In a 2013 conference abstract, paleontologist Yoshitsugu Kobayashi and colleagues reported a nesting ground of theropod dinosaurs at the Javkhlant Formation, which contained at least 17 egg clutches from the same layer within an area of 22 m by 52 m. Each clutch contained 8 spherical eggs with rough surfaces which were in contact with each other and arranged in a circular structure without a central opening. Based on microscopical features in the eggshells, the researchers identified the eggs as the type Dendroolithidae, which had previously been attributed to therizinosaurs.
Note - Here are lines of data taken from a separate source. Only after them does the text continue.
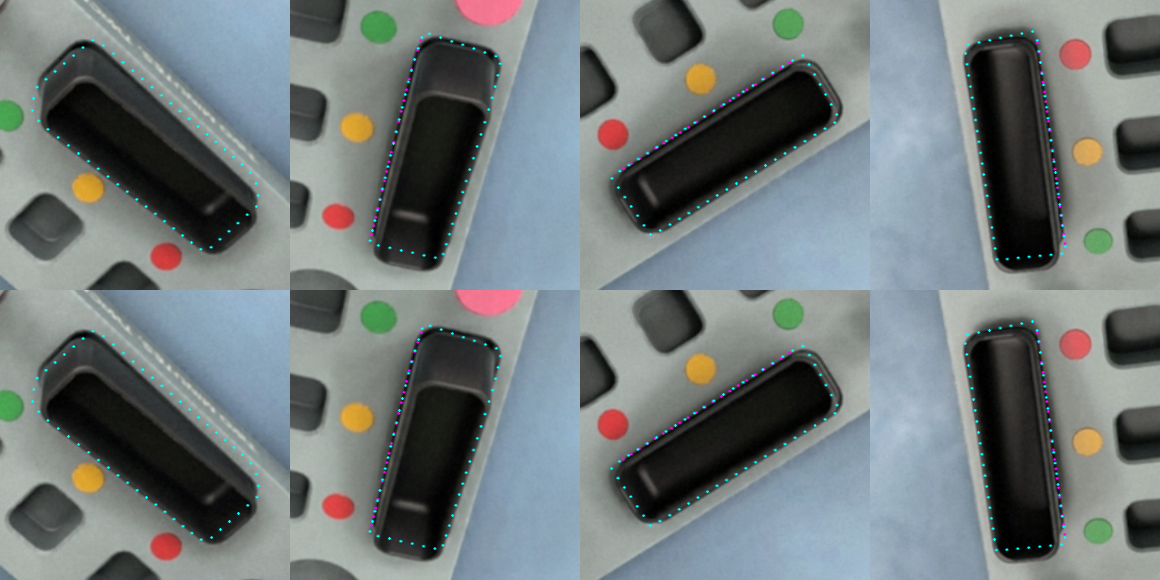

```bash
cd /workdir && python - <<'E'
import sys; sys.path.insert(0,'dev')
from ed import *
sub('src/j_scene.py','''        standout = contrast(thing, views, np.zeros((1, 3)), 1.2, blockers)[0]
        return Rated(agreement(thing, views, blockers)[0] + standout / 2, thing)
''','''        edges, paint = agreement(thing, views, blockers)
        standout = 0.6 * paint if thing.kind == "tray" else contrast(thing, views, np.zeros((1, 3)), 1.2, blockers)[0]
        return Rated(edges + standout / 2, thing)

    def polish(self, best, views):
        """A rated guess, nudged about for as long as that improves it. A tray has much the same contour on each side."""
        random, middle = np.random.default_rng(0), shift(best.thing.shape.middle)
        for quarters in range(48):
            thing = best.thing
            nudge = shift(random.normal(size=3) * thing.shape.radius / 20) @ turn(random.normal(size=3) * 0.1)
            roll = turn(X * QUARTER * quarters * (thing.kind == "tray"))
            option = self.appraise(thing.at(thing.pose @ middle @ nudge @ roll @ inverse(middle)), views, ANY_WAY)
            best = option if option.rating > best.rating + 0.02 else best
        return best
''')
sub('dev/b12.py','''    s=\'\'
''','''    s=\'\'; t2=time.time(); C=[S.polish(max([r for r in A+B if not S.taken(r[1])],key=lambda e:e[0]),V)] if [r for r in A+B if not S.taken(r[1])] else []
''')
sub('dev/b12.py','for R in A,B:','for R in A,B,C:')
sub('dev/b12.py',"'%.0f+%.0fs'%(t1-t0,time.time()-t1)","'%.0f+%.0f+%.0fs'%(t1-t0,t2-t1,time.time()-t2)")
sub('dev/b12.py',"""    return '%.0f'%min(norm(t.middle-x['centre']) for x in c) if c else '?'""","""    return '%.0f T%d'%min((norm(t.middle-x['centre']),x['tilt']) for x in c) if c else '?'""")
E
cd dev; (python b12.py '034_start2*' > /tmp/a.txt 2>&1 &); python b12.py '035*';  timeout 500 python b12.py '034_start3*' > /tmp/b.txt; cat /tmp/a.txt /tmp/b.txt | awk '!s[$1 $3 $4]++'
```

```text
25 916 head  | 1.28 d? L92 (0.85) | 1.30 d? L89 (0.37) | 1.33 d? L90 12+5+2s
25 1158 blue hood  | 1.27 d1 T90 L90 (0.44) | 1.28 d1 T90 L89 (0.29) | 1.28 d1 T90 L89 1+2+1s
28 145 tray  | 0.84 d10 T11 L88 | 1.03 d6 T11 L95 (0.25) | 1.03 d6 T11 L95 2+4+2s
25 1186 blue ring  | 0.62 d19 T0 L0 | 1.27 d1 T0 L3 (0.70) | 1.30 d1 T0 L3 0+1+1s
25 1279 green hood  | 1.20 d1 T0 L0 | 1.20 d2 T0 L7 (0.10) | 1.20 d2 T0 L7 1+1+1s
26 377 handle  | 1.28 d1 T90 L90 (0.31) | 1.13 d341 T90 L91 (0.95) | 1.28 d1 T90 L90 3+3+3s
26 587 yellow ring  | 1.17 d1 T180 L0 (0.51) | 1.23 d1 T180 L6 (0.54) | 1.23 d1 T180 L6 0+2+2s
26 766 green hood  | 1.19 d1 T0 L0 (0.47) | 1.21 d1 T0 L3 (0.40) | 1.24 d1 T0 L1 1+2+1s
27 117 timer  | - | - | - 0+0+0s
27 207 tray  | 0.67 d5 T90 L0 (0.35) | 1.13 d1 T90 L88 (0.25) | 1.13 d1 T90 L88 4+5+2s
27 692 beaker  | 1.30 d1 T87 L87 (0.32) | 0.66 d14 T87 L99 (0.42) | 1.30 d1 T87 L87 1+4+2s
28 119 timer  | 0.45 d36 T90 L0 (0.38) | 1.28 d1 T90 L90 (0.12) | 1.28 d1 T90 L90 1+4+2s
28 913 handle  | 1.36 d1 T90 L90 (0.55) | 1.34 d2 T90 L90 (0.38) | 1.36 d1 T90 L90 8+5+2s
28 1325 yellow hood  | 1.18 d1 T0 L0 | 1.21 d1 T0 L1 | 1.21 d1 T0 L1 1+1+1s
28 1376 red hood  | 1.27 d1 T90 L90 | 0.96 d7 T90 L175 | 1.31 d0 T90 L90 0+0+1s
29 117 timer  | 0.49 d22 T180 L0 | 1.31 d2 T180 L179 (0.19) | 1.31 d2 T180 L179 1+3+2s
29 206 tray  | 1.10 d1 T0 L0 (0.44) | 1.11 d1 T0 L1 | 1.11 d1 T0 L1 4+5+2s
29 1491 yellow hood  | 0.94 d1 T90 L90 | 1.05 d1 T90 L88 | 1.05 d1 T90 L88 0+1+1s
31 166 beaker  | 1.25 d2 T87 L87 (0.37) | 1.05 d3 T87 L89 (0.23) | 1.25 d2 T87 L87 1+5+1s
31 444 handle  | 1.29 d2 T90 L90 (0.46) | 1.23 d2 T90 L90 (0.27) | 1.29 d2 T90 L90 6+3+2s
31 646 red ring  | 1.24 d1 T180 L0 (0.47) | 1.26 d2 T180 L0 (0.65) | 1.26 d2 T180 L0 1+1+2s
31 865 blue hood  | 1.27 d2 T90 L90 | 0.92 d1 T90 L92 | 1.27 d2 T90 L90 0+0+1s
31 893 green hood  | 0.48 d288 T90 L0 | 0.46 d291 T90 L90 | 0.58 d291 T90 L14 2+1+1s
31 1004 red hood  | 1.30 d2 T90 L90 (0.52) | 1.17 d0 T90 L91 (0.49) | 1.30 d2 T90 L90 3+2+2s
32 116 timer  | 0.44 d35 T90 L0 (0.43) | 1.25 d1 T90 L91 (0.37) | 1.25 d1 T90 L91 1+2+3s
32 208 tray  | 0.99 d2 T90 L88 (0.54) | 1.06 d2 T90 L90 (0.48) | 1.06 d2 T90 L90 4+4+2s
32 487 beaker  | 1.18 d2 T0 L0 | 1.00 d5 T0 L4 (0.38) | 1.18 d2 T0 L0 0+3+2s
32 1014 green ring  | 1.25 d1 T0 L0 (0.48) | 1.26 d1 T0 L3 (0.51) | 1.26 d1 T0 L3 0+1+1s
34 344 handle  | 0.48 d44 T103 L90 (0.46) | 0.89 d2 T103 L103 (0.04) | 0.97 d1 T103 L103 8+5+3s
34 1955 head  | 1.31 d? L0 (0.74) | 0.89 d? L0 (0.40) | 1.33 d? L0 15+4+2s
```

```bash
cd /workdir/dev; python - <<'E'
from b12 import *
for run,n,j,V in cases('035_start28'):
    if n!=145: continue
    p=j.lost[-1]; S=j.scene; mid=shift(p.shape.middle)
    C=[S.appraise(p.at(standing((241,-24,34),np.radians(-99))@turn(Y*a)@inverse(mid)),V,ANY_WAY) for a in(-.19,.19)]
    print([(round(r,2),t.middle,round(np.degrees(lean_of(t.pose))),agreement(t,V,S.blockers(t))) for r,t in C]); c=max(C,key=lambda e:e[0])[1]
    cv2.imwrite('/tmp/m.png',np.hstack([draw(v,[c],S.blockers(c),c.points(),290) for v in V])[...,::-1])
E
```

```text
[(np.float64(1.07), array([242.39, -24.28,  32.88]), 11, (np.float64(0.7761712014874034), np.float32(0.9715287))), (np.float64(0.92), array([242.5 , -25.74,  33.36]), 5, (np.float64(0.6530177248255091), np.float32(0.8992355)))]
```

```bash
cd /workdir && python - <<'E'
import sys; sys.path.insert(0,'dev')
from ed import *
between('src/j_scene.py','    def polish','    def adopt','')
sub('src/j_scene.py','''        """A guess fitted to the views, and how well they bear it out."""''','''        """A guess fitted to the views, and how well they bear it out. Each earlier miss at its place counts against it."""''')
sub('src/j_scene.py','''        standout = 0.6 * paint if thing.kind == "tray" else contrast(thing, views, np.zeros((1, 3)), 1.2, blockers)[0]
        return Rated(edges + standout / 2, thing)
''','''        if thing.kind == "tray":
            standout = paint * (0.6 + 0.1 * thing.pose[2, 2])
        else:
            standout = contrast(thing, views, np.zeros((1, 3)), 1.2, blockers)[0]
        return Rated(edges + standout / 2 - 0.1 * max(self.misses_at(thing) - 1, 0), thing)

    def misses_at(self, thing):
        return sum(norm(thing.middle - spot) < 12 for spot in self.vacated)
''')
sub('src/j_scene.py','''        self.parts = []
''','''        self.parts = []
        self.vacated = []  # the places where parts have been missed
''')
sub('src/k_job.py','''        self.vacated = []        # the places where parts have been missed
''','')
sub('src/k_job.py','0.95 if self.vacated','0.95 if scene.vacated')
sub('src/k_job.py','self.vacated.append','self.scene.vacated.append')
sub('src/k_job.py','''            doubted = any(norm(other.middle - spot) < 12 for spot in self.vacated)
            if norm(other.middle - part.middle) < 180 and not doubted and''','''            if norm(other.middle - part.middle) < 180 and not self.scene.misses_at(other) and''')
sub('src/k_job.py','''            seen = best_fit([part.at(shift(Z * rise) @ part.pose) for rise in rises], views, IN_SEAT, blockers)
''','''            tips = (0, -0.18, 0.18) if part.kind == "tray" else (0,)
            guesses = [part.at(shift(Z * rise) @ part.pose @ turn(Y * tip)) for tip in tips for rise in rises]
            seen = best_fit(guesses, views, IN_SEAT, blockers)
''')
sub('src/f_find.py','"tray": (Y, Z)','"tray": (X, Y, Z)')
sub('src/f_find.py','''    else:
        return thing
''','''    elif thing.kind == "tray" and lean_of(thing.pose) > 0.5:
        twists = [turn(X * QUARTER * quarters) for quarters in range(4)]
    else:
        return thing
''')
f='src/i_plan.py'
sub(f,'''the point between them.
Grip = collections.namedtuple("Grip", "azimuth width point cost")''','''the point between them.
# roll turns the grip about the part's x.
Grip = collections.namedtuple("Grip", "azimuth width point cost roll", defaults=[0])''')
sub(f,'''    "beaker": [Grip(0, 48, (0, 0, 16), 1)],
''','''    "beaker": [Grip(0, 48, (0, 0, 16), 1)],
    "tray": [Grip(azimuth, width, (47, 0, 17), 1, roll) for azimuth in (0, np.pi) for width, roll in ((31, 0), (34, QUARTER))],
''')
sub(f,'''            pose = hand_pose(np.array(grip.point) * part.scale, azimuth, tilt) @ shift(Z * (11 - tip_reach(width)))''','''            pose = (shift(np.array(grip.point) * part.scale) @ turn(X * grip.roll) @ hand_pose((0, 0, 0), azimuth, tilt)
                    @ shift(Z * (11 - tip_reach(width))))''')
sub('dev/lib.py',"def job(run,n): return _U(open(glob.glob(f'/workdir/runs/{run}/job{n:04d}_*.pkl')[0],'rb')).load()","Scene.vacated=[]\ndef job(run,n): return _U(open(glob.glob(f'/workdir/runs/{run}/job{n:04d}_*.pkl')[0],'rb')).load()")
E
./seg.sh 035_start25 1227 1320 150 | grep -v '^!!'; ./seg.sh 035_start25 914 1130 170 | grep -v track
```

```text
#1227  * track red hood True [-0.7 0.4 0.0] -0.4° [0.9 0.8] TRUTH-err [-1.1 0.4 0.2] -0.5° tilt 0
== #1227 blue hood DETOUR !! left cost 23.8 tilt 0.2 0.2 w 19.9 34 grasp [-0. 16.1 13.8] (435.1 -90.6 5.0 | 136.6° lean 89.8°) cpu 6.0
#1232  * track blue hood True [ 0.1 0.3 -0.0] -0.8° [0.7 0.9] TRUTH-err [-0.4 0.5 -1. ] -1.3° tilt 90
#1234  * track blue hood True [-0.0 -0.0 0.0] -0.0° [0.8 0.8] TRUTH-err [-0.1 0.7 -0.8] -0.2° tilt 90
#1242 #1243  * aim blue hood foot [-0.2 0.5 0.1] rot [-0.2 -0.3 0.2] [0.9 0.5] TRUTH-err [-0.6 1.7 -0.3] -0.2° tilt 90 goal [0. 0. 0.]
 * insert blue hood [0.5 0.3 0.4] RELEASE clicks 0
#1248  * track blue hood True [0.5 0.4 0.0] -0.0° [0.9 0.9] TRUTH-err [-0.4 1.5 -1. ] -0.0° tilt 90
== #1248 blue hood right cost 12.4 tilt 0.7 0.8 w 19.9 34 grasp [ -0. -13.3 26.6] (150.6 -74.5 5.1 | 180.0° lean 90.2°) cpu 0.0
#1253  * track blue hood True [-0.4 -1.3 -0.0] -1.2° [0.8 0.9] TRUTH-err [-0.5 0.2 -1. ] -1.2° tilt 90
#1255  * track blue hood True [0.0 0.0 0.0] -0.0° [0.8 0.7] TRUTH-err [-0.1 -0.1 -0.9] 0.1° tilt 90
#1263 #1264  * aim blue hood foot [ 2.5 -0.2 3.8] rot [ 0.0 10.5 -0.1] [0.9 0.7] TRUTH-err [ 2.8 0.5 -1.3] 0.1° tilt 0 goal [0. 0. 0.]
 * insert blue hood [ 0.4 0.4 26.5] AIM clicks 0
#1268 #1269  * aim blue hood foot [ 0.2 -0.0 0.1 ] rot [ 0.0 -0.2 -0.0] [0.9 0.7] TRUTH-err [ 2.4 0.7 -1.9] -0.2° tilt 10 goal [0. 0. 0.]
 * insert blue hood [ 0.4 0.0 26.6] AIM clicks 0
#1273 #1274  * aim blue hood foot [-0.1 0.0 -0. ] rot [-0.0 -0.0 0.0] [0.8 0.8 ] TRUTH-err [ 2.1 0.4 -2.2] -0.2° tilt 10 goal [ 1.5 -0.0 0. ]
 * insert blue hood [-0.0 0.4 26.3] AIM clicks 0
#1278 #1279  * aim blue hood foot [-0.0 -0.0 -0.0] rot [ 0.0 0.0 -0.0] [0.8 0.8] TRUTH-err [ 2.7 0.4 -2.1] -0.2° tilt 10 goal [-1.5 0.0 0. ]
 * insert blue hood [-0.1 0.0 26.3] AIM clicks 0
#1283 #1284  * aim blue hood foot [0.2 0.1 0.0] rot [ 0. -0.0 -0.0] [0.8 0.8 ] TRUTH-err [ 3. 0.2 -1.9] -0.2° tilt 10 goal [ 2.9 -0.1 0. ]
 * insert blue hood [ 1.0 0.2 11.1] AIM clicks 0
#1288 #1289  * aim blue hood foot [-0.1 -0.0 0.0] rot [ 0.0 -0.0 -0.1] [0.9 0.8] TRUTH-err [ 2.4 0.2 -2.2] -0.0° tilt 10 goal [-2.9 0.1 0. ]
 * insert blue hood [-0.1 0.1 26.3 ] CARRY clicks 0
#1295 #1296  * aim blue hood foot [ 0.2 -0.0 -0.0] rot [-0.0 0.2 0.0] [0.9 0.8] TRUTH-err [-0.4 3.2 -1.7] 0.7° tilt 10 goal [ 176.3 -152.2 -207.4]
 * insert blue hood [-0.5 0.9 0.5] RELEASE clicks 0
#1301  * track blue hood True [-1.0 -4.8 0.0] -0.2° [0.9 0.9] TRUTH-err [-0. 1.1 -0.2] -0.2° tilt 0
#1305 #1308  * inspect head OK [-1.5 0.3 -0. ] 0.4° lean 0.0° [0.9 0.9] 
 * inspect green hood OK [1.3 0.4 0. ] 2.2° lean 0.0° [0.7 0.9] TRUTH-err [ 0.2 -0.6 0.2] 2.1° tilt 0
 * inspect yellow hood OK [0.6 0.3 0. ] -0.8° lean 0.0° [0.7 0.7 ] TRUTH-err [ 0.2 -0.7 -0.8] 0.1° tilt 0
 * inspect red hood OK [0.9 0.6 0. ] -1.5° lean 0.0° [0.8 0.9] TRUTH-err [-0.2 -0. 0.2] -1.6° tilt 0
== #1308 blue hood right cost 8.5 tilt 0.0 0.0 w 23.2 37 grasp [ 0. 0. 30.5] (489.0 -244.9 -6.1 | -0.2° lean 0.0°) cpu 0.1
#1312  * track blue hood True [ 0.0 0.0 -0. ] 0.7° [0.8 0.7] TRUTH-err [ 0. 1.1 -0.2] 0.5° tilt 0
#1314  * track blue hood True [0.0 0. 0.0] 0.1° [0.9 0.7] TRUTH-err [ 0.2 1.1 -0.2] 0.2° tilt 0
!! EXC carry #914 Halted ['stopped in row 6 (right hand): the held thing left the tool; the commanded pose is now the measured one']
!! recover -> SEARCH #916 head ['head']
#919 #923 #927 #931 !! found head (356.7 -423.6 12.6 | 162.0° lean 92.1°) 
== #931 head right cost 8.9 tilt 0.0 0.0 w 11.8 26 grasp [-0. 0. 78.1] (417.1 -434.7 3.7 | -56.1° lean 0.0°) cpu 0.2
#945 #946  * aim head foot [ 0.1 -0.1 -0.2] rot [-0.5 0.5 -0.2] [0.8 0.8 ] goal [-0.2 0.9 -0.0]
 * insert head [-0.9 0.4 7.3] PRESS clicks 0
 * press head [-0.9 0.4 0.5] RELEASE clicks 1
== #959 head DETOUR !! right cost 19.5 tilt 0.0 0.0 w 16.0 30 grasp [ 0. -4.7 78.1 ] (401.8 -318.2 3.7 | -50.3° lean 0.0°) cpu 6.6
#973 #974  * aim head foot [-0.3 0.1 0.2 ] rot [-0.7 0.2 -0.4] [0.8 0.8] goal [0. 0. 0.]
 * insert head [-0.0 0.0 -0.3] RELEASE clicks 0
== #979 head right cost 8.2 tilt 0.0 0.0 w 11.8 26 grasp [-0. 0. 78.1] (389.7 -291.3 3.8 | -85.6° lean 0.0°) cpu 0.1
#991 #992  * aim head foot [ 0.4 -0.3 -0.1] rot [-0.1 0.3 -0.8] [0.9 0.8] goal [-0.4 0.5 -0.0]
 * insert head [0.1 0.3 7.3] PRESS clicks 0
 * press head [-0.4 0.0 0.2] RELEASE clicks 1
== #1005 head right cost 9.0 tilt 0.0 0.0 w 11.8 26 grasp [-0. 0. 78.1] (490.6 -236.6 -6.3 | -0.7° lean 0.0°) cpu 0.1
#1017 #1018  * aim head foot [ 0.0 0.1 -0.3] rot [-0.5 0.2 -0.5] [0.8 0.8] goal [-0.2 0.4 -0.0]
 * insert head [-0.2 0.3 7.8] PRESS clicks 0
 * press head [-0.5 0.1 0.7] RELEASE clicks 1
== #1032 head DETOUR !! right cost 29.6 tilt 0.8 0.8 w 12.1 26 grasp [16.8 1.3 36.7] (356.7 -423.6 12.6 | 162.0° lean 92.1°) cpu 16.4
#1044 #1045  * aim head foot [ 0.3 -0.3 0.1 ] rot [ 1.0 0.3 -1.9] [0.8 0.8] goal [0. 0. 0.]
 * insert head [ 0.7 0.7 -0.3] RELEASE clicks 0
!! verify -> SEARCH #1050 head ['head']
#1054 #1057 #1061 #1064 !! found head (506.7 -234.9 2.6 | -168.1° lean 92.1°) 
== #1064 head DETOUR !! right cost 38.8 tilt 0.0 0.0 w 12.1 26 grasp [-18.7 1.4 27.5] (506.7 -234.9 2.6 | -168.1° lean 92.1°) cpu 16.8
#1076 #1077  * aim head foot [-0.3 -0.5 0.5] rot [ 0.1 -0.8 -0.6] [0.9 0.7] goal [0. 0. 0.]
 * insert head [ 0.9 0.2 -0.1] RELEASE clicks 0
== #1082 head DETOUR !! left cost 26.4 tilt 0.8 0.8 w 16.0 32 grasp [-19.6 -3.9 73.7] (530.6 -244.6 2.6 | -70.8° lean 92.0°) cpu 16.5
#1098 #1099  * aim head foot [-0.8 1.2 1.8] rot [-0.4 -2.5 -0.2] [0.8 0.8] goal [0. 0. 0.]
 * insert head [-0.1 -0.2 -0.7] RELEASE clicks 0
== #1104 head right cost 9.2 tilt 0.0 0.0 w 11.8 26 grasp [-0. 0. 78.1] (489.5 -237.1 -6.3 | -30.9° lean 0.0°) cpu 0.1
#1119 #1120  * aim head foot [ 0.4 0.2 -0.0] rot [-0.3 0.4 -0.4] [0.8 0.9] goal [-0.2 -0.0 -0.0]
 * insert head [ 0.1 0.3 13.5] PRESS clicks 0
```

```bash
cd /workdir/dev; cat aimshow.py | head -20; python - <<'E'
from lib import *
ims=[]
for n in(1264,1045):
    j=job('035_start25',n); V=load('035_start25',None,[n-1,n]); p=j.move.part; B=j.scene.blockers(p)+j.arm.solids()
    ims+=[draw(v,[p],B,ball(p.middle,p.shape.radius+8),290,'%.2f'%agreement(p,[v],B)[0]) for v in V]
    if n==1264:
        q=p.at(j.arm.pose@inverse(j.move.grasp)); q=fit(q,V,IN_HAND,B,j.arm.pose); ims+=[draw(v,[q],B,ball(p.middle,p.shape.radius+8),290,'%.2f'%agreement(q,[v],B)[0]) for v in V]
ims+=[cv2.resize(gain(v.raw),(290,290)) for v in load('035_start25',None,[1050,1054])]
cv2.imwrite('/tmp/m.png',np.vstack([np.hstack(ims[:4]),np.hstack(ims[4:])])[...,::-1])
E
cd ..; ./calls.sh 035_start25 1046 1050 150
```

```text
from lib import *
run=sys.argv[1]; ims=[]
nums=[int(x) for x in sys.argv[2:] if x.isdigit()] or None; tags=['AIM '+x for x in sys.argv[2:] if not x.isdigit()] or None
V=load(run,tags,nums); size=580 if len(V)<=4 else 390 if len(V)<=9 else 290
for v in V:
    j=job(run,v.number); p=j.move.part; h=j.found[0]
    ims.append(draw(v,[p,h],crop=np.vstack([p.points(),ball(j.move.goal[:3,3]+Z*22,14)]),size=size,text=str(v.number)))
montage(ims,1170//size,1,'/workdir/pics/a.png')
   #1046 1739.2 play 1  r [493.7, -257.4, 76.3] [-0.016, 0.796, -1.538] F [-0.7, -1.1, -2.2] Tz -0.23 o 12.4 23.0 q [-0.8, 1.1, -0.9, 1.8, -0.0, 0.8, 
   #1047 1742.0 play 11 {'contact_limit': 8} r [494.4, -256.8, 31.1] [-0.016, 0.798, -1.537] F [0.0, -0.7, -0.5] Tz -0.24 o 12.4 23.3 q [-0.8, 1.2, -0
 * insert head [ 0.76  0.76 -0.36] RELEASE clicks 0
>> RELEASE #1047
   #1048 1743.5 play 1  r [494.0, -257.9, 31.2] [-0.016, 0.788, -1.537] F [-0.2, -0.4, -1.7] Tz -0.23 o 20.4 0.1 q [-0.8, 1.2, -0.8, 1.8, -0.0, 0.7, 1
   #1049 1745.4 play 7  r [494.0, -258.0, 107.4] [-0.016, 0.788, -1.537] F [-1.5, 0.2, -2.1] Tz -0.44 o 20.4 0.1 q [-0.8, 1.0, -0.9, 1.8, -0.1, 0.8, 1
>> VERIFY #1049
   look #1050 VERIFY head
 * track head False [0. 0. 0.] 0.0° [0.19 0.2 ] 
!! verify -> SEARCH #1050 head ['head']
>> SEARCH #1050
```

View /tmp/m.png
Though therizinosaurs are not known from the Javkhlant Formation, it overlies the Bayan Shireh Formation, where Segnosaurus, Erlikosaurus, and Enigmosaurus were found. The multiple clutches indicate that some therizinosaurs were colonial nesters, like hadrosaurs, prosauropods, titanosaurs, and birds, and the fact that they were found in a single stratigraphic layer suggests the dinosaurs nested at the site on a single occasion, and therefore did not exhibit site fidelity. The discovery was the first record of colonially nesting non-avian theropods from Asia, as well as the largest known non-avian theropod colony.